I'm not sure if it's a good or bad thing that over the last few weeks I've felt more poltically aware than ever before. Actually, I think 'socially-aware' is the more accurate description. It's not so much the subjects themselves as the way that people (news stations and the greater populace) have reacted to the subjects; the way that events and attitudes have almost grown out of proportion to each other, feeding themsleves like an ourboros snake of vitriolic proportions.
As before, the whole 'mosque' debate seems to be the touch-paper. I mentioned in the last blog entry about the way that certain lies have been perpetuated to make the points when the facts themselves didn't quite do justice to the passion behind them. That such misinformation doesn't do the cause they attempt to justify any favours... that if an argument can't be made with facts (or at least vaguely supported opinions), then Celene Dion is singing and the ship is already sinking. Iceberg, Ho.
But what are the ACTUAL effects of that? One one hand you could argue that people's belief systems just get a little skewed - that if they don't seek out the bigger picture, they'll merely snuggle up in the apathetic armchair and parrot the latest pundit's words of wit. Let Glenn Beck do the pudgy little leg-work.

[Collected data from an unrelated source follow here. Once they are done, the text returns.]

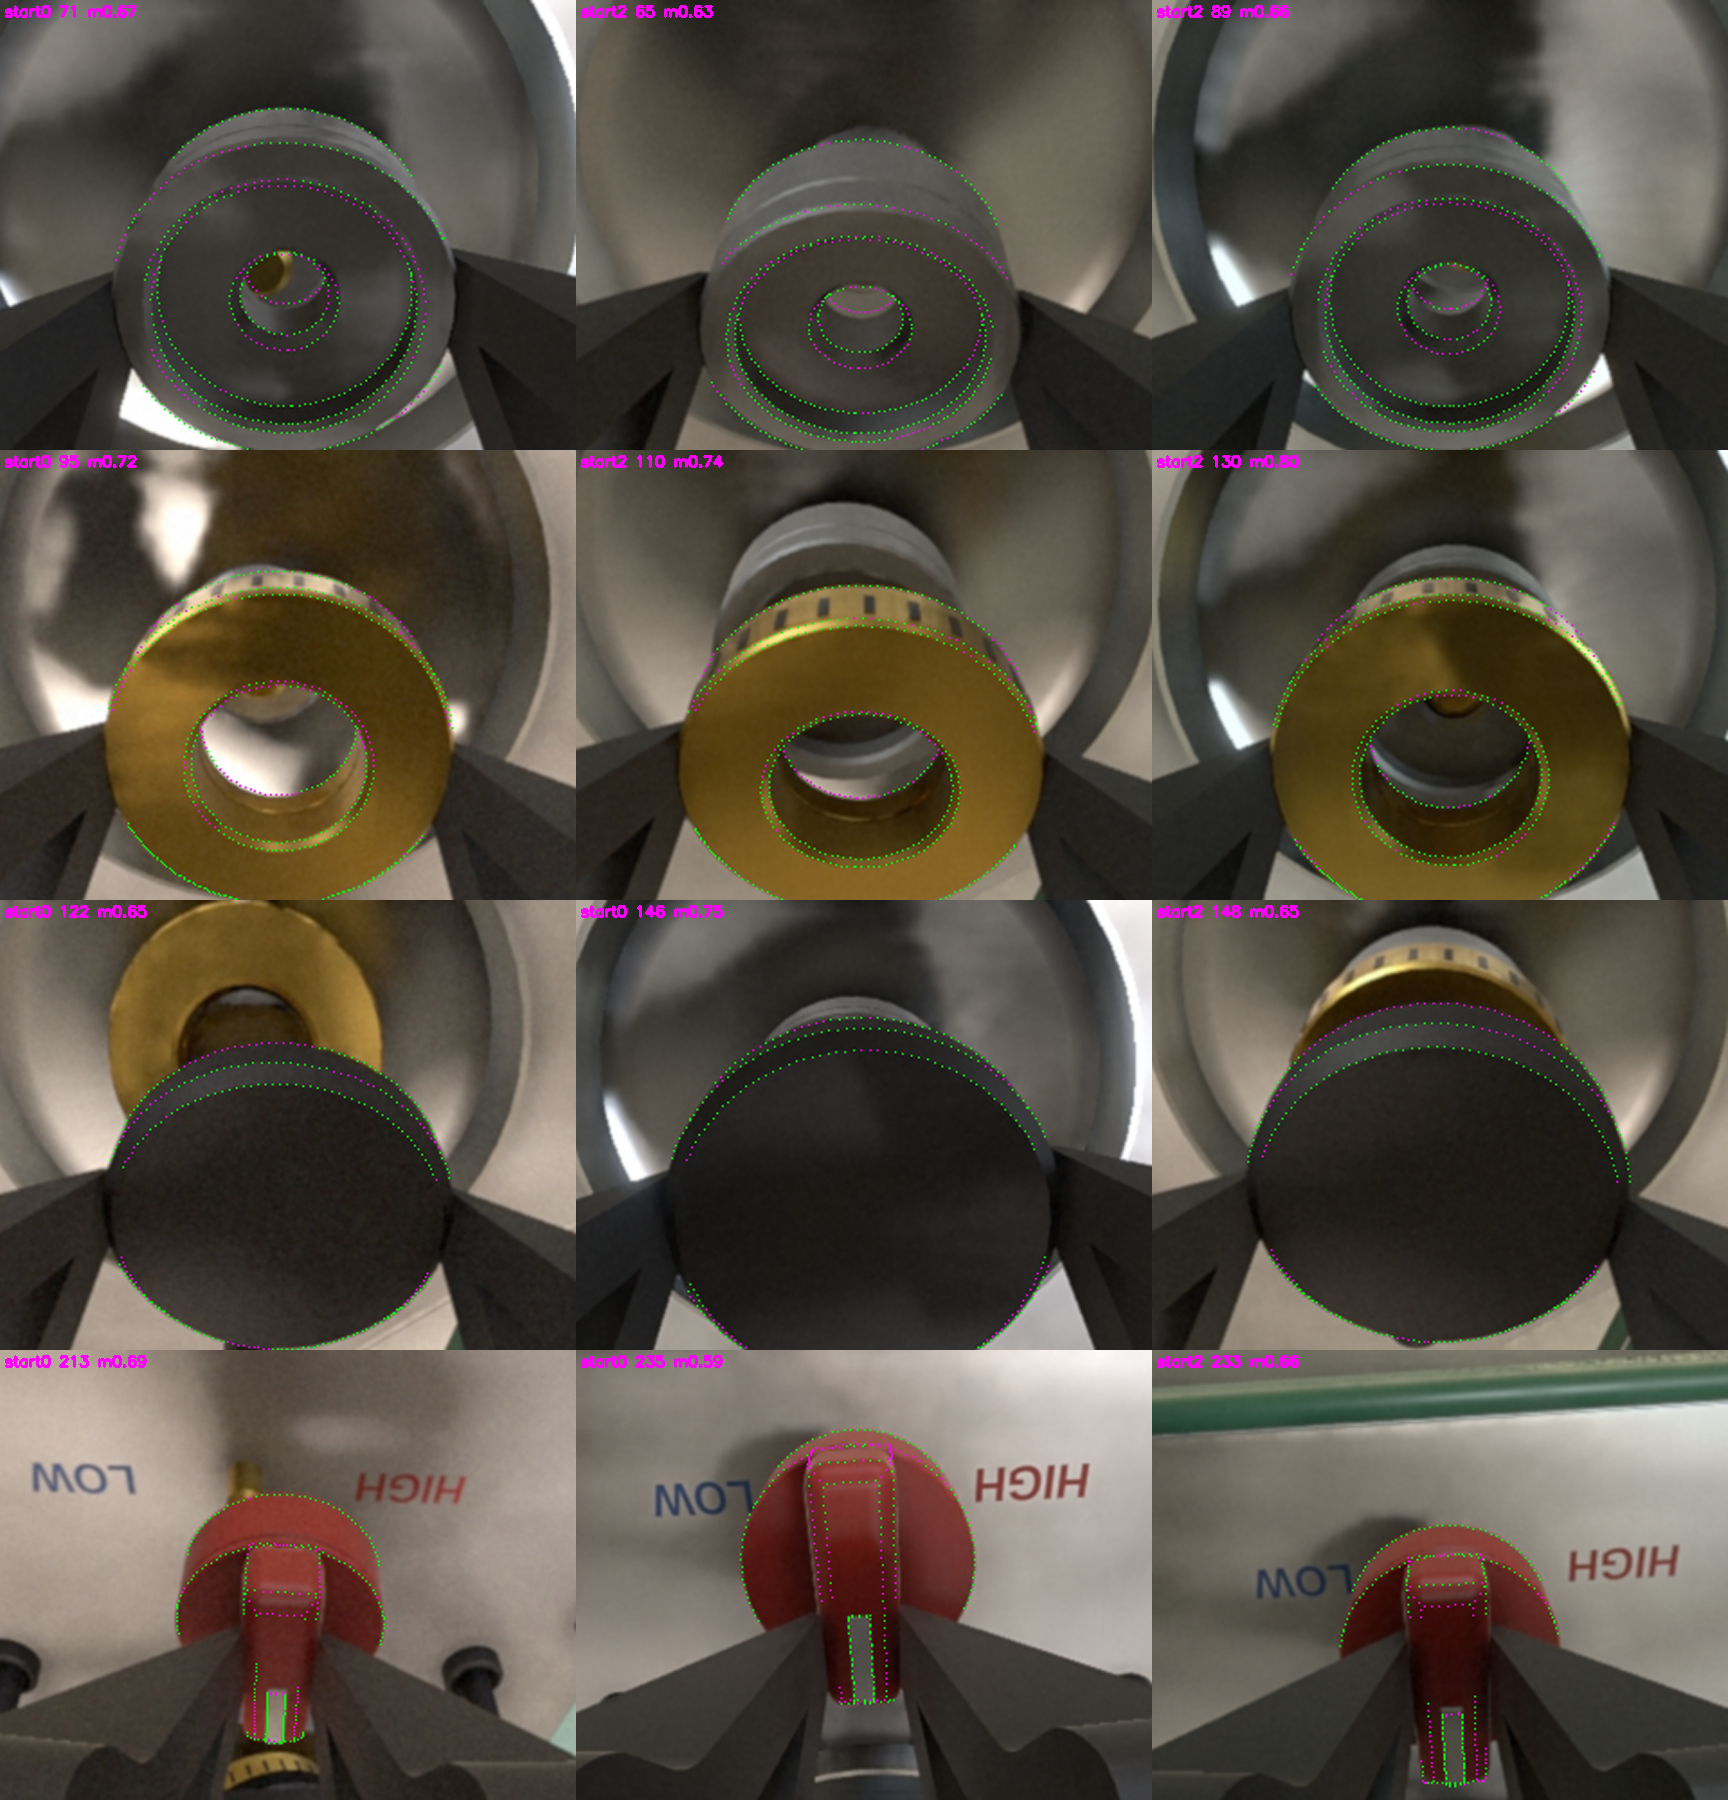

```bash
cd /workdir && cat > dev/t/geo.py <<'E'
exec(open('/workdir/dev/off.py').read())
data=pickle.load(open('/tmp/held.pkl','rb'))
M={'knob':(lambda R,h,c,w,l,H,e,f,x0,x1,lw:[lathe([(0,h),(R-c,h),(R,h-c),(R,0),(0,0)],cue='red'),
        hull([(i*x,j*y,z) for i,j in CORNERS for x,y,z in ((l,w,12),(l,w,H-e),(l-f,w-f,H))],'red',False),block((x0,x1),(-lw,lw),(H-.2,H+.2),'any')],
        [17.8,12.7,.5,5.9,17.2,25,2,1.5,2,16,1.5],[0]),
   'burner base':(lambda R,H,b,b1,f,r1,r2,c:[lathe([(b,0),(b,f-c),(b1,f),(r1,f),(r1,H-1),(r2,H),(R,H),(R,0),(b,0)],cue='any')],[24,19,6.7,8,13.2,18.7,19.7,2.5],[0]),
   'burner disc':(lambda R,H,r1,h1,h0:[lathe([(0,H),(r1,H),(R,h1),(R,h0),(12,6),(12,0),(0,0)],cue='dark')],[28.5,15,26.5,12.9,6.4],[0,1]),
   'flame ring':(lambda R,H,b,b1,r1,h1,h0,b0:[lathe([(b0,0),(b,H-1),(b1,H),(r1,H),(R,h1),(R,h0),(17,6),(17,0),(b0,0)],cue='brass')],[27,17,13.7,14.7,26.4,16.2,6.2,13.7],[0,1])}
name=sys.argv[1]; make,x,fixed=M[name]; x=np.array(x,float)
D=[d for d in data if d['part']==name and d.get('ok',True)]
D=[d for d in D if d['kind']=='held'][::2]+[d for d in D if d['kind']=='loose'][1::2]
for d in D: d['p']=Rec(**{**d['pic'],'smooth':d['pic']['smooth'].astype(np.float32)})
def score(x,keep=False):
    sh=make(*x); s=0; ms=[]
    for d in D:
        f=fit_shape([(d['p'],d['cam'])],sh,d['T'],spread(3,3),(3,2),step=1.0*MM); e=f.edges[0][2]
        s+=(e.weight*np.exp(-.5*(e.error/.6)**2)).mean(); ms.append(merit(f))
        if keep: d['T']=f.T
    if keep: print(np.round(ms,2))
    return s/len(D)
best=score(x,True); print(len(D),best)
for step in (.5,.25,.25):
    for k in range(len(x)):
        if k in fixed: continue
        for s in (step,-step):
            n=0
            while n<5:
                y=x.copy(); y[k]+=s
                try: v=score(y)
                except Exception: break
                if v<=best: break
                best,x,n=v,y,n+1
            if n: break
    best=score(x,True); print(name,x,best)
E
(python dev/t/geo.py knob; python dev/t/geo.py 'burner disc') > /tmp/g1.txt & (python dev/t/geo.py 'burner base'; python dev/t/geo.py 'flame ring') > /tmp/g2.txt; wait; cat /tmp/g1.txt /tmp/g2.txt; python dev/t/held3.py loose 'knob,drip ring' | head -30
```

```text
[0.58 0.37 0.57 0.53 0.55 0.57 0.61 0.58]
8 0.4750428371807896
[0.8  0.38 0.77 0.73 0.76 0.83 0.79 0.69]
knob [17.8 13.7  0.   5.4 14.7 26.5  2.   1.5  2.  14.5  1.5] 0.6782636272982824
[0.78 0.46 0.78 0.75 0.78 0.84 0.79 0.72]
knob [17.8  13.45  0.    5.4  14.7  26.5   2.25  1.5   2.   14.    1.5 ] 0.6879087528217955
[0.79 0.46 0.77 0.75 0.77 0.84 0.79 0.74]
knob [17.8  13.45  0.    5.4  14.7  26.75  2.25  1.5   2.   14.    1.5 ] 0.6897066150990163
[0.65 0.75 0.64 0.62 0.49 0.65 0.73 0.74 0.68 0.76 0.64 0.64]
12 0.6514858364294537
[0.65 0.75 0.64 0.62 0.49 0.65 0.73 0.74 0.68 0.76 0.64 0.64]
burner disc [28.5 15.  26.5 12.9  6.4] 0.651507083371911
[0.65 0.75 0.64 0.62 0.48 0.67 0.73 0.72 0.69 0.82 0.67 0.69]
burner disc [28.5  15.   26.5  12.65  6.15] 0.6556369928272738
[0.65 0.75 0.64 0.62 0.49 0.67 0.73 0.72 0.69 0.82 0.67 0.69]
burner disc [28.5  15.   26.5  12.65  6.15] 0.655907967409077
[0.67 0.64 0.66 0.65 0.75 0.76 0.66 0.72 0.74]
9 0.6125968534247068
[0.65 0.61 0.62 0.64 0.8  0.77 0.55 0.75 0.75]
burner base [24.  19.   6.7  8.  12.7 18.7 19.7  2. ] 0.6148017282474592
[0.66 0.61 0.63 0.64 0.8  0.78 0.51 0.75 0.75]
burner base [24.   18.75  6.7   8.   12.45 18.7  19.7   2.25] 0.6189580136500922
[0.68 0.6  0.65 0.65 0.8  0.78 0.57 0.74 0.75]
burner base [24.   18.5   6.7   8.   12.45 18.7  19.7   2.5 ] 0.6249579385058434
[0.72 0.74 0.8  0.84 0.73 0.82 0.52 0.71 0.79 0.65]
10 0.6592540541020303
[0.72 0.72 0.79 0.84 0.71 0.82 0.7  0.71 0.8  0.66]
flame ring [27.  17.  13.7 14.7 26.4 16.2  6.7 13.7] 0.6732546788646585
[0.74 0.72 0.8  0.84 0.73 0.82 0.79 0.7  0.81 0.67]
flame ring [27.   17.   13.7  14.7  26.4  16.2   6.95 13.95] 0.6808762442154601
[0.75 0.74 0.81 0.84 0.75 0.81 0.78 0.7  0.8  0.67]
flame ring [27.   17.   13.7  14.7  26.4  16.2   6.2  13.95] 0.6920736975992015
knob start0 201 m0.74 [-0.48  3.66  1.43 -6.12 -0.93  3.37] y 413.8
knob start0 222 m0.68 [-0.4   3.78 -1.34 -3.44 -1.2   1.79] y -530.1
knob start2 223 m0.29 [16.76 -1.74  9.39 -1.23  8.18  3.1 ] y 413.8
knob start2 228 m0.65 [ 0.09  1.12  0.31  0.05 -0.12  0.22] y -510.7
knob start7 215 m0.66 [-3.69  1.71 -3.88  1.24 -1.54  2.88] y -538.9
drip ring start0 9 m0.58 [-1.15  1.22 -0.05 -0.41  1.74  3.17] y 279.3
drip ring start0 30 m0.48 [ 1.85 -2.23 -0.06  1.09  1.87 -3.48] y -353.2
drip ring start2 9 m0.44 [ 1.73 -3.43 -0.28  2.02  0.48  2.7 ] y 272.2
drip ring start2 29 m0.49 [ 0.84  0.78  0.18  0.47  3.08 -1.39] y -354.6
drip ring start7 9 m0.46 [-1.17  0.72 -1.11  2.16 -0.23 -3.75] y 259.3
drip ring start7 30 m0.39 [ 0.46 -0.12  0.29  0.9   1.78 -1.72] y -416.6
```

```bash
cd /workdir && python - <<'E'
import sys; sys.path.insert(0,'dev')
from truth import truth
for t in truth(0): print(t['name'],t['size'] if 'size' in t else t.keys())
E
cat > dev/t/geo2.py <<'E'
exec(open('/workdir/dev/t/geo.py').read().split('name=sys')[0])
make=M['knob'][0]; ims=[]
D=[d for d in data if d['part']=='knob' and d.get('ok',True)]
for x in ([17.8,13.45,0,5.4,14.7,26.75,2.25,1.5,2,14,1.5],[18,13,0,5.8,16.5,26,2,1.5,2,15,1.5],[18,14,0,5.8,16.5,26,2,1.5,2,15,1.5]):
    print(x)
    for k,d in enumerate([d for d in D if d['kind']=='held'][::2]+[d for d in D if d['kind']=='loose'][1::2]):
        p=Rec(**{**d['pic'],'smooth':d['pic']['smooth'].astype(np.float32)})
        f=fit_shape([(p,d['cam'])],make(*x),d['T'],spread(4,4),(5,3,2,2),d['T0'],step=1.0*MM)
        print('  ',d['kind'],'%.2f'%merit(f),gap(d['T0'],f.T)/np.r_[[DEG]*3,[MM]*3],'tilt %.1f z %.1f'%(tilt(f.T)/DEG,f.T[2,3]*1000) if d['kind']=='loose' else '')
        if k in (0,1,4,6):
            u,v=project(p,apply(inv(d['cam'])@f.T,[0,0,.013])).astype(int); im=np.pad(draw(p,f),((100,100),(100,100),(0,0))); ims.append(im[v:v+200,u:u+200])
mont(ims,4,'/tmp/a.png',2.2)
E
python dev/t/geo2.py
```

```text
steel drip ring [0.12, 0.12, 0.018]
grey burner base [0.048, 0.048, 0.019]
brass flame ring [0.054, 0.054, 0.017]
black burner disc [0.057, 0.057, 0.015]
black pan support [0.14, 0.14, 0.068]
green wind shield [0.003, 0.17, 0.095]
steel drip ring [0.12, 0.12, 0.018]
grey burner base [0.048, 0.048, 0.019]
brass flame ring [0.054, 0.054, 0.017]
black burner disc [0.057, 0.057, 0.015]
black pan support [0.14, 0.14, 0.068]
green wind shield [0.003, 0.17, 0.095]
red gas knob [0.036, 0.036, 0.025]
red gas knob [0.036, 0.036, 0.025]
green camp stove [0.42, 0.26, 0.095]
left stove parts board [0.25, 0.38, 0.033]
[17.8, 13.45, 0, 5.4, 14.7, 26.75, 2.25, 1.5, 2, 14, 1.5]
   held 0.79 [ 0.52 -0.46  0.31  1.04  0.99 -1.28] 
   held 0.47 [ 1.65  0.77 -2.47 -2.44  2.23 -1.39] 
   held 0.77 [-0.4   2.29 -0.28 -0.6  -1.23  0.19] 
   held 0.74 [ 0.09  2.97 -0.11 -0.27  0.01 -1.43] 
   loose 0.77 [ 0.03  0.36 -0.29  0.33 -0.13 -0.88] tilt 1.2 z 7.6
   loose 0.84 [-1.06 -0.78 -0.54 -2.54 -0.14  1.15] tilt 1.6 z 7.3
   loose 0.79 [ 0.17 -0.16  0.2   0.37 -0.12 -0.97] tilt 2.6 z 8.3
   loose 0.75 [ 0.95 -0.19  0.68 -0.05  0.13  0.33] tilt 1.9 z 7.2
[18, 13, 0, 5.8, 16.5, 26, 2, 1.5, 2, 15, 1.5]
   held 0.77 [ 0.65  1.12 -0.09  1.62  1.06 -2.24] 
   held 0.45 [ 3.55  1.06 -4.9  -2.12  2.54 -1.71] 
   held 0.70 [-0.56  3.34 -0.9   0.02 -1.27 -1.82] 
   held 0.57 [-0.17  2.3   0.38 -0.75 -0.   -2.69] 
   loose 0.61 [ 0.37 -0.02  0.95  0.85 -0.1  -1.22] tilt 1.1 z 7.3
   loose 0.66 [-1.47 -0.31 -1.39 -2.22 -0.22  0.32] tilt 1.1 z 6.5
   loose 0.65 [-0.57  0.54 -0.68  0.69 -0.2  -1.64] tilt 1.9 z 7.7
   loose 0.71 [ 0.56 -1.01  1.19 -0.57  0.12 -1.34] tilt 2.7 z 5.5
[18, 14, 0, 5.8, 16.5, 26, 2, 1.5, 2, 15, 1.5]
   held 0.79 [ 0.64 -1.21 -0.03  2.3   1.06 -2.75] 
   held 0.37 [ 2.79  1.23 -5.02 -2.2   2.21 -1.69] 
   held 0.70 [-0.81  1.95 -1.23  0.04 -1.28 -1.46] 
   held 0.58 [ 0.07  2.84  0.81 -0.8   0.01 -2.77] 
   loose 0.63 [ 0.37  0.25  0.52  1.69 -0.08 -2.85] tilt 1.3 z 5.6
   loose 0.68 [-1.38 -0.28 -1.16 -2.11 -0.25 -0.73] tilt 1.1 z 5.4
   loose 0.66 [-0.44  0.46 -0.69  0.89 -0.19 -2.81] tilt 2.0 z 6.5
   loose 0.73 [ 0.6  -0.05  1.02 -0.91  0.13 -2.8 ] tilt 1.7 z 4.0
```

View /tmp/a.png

Which would be a bad enough kind of self-harm in itself. Unless you judge it against THIS. Watch as a few seconds into some video footage, this happens:
The man in question was a worker at Ground Zero and walking through the crowd merely looking at what was going on. Within seconds there are degrading comments about 'his religion' and shouts of 'Run, coward!' as he makes his way out. A big guy in a faux worker's hat barrels through to try and physically confront him and it's only the intervention of the the pedestrian's friend and a savvy event organiser that stops this getting any more uglier than it is. All the while, the crowd continues chanting and trying to surround him.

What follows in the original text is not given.